Riding on the coattails of The Elder Scrolls III: Morrowind’s tenth anniversary nostalgia-fest, The Elder Scrolls Online was announced the other day, its expected release date a vague “2013”. As expected given the series’ recent boost in popularity (see: Skyrim), the internet’s gone berserker mode over the news. Reactions have ranged anywhere from uncontrollable flails of pure joy to quiet suspicion to seething fanboy/girl rage (that’s the worst kind of rage, FYI).
I’m a party-pooper by nature, so the first thing I did was attempt to pick apart what few details have been released so far via Game Informer’s announcement and their already-leaked June cover story on the subject. Let’s begin, shall we?
The Elder Scrolls Online will take place over most of Tamriel about a thousand years before the events of Skyrim, placing us towards the end of the Second Era (according to some calculations, roundabouts 2E 531)—a few hundred years before any of the other titles in the series. Several factions are warring for power over Cyrodiil , but apparently the main baddie is Molag Bal, who is working with the ever-familiar Mannimarco to suck all of Tamriel into Oblivion—presumably into his own realm, which is called Coldharbour and is a corrupted mirror image of the world under his reign.

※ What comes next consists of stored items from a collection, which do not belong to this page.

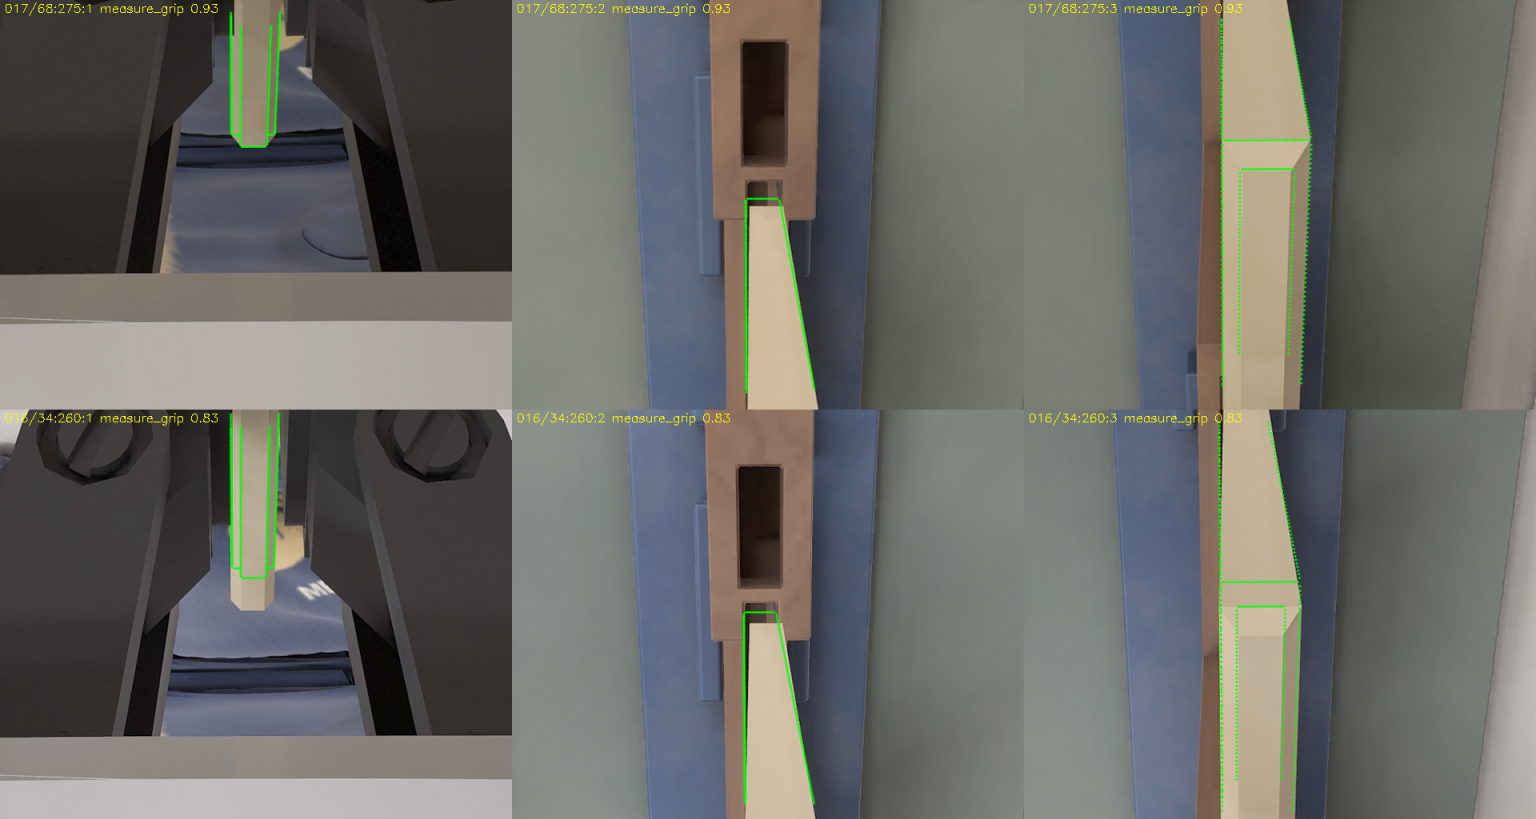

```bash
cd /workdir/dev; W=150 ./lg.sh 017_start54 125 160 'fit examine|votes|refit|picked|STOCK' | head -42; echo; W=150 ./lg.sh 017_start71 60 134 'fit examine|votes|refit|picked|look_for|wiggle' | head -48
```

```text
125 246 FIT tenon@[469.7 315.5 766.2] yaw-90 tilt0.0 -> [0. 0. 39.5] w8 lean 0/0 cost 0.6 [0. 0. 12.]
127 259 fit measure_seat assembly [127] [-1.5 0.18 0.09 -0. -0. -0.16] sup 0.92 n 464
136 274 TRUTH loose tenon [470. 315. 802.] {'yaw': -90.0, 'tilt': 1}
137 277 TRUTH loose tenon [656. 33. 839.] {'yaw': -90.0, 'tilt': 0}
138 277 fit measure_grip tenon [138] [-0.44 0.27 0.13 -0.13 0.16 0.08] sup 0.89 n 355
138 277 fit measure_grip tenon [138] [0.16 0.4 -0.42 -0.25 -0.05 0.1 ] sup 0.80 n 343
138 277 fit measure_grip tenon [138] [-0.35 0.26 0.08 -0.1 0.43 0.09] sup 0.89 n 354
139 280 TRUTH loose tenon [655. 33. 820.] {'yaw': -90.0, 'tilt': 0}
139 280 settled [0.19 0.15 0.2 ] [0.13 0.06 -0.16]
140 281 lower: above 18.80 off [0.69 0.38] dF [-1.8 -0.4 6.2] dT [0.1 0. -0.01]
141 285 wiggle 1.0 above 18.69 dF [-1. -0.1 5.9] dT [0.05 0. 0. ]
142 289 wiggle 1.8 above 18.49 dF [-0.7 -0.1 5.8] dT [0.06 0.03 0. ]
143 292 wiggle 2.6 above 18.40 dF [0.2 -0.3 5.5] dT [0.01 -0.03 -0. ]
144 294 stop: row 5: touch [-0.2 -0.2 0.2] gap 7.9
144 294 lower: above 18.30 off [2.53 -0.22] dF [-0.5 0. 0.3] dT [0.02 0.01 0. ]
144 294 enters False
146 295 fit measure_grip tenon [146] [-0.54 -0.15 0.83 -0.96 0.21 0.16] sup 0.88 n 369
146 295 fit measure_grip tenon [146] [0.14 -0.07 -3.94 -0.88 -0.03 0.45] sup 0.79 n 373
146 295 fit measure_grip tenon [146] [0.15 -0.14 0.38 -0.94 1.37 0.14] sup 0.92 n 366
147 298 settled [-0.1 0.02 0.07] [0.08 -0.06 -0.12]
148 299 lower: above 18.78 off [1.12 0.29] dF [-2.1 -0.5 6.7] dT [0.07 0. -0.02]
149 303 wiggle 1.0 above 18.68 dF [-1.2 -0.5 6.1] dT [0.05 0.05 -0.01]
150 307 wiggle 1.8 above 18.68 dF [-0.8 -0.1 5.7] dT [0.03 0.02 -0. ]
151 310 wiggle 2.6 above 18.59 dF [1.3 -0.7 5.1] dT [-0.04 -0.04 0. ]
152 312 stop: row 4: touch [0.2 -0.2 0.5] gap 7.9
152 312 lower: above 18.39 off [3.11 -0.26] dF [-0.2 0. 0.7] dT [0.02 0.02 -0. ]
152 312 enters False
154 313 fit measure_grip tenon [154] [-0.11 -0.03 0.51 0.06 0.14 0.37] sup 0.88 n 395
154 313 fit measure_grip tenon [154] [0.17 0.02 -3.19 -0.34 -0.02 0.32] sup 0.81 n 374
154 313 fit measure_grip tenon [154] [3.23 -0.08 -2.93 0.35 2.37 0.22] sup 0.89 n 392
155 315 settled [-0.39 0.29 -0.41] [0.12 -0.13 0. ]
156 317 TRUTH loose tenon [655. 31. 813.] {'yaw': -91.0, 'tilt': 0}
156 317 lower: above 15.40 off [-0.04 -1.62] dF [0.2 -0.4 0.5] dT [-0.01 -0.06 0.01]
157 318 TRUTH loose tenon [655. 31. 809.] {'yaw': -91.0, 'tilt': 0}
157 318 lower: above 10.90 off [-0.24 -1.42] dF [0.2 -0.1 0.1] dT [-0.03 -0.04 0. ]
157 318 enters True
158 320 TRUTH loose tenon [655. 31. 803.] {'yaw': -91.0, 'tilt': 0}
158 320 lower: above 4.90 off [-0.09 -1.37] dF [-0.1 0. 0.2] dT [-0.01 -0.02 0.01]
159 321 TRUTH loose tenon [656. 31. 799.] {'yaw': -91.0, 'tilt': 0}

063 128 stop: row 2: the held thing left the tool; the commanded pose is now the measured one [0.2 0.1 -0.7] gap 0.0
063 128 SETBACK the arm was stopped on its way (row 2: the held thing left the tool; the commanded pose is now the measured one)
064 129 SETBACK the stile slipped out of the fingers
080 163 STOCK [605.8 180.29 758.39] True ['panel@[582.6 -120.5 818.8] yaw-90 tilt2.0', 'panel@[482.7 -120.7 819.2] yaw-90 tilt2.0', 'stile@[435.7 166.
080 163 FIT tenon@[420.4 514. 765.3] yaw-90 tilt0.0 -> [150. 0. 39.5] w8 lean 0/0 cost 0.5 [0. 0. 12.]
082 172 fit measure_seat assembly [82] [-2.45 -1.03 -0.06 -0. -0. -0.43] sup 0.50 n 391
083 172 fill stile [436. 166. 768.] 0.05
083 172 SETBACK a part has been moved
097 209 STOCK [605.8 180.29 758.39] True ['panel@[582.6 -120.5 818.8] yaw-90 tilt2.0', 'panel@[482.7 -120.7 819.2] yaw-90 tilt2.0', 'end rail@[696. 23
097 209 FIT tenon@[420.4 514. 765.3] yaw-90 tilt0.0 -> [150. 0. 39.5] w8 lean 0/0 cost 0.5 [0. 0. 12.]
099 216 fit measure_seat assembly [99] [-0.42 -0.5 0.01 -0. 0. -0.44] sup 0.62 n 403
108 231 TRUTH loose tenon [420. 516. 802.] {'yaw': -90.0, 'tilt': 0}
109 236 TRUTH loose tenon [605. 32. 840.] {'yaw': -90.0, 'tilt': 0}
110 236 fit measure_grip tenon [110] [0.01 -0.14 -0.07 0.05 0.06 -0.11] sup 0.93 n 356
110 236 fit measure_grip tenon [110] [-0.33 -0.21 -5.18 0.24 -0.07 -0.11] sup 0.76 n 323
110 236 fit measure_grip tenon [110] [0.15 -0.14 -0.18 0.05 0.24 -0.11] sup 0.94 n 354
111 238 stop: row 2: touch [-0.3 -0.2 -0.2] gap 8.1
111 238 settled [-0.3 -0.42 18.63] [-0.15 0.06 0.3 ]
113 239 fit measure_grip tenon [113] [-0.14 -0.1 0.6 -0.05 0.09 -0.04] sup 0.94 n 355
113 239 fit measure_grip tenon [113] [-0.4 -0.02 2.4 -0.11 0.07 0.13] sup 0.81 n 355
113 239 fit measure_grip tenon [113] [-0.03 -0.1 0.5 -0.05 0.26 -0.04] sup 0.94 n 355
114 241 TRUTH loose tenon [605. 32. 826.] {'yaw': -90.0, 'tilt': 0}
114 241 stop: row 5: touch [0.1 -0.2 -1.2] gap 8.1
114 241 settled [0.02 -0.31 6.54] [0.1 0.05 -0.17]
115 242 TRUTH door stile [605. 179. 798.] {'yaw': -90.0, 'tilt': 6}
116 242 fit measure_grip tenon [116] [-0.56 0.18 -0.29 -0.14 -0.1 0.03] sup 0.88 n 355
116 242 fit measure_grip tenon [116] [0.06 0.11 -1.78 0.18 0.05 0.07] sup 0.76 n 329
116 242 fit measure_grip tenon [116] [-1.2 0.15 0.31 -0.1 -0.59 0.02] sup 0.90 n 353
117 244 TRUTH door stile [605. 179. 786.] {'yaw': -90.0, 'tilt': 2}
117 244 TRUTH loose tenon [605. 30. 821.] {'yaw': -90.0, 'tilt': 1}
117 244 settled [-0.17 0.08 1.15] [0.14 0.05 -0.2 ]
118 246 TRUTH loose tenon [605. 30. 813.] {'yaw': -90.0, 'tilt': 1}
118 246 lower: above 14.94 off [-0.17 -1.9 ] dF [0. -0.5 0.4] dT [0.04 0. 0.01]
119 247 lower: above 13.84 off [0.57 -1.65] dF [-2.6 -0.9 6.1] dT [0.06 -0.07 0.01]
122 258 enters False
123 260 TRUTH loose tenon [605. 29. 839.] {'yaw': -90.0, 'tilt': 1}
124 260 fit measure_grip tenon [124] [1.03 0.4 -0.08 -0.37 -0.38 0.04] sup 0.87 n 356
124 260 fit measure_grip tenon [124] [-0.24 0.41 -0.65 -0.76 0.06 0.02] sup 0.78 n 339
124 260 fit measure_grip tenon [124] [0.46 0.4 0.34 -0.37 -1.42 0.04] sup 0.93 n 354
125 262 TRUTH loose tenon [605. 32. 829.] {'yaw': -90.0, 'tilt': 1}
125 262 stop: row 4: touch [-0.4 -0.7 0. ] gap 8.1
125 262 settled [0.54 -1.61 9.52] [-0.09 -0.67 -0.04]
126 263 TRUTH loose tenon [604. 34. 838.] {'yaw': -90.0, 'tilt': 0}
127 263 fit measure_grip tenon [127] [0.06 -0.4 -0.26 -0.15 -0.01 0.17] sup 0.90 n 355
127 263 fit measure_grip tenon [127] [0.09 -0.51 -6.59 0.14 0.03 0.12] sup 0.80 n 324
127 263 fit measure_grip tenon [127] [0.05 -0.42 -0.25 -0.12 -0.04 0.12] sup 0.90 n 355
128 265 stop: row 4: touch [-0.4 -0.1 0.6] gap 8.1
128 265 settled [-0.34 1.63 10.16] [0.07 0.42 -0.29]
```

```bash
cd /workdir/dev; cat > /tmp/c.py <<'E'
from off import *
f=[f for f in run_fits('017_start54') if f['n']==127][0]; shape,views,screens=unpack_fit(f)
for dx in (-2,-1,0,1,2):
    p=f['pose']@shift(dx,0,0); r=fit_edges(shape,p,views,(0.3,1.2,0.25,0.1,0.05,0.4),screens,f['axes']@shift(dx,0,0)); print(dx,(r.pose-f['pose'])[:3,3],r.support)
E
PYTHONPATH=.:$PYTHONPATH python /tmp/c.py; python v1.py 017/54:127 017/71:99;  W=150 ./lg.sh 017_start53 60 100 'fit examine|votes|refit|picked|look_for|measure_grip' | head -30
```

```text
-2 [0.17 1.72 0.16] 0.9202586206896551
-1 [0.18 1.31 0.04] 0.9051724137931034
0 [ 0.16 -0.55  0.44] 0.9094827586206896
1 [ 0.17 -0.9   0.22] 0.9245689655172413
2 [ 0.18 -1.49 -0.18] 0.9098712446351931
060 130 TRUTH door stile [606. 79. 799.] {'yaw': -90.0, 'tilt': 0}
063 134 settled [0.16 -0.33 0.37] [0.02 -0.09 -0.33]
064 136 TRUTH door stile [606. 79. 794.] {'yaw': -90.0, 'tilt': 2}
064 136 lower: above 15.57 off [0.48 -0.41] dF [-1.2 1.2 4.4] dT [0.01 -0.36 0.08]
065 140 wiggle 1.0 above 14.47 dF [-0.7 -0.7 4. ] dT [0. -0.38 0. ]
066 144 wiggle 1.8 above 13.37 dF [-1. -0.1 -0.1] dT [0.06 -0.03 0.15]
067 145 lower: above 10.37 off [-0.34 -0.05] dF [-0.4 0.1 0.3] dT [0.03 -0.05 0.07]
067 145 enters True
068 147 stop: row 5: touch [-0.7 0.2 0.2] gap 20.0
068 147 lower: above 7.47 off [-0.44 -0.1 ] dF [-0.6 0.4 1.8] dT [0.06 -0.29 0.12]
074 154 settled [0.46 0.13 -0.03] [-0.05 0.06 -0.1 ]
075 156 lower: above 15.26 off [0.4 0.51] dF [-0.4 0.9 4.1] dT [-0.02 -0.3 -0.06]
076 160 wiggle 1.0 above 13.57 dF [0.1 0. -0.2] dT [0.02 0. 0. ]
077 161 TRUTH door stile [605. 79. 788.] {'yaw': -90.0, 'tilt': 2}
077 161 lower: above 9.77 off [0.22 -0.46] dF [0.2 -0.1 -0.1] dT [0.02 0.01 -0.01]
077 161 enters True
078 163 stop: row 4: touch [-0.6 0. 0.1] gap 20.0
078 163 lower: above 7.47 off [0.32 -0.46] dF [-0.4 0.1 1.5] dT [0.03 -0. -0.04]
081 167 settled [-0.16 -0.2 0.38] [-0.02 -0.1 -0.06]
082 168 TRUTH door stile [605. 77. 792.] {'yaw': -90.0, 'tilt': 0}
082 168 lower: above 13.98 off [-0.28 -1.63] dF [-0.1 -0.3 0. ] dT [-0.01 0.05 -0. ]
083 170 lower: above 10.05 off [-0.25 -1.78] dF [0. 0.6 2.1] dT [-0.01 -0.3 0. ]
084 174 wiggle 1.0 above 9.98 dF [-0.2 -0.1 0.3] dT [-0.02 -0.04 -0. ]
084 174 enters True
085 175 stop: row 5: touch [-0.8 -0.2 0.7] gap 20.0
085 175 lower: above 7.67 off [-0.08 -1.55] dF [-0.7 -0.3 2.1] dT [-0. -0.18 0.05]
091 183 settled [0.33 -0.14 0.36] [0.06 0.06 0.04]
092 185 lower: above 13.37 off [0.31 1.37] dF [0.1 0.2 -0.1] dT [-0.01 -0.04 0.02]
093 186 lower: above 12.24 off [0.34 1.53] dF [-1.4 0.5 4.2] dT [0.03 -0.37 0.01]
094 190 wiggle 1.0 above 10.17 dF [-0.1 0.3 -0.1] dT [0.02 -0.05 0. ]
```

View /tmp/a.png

But here’s the thing—so far as Elder Scrolls nerds are concerned, this event has never ever been mentioned. The most we’ve ever read of Coldharbour was simply a visual description, and well, struggles between Daedra and the Mundas are pretty well documented in the lore. I mean, I’m pretty sure that even if none of the series’ many scholars had thought to record that one time when everyone in Tamriel was suddenly sucked into a realm “spattered with blood and excrement,” then at the very least the story would have lived on through bard songs, or one of those four thousand-year-old wizards would have remembered it and maybe mentioned it to someone.
The prevailing theory seems to be that Zenimax will work in a ‘Dragon Break’, a plot device which requires an explanation of its own—a Dragon Break is an occasion in which linear time breaks, becoming non-linear. The ‘Dragon’ refers to Akatosh, Dragon God of Time. The Unofficial Elder Scrolls Page wiki defines it best: “It is a re-alignment of time and space in response to an event which makes the normal continuity of reality impossible.” The series made use of this wibbly-wobbly-timey-wimey plot device as recently as in Skyrim so that the presence of Alduin would make some sort of sense. Potentially the most documented Dragon Break in Elder Scrolls lore, however, is the Warp in the West, which made each possible ending of Daggerfall canon by claiming that all three endings had happened at once.
What I’m getting at here is that the only way I could see Molag Bal feasibly squeezing himself into the timeline of Tamriel’s Second Era along with one faction that wouldn’t have existed for another couple hundred years (The Aldmeri Dominion) and two factions that had never been mentioned at all (The Ebonheart Pact and The Daggerfall Covenant) is if the entire game takes place in some sort of alternate timeline or reality that isn’t strictly canon. Wow. That was a mouthful.
It’s not quite as elegant as writing a history that actually makes linear sense, but what can you do? For me, Bethesda and now Zenimax’s insistence upon adding new history to the series instead of just pulling from the crazy amount of in-game books bursting at the seams with untouched lore is odd. Especially when, to quote Adam Biessener’s feature that nobody’s supposed to have read yet (I’m sorry dude), “The powerful abilities conferred by [porphyric hemophilia and lycanthropy] are practically impossible to balance for a multi-player game without breaking the lore, which Zenimax Online is unwilling to do.” That a studio willing to play around with factions, wars, and questionable communications with Daedric Princes is worried about breaking vampire lore strikes me as bizarre…but in a strangely comforting sort of way. As in, maybe they really do have their shit together and we need to stop worrying and learn to love the Bal.
Regardless of nerdy lore implications making my head spin, I can’t help but be girlishly excited over the announcement and to see what Zenimax Online does to mix up the generic fantasy MMO formula.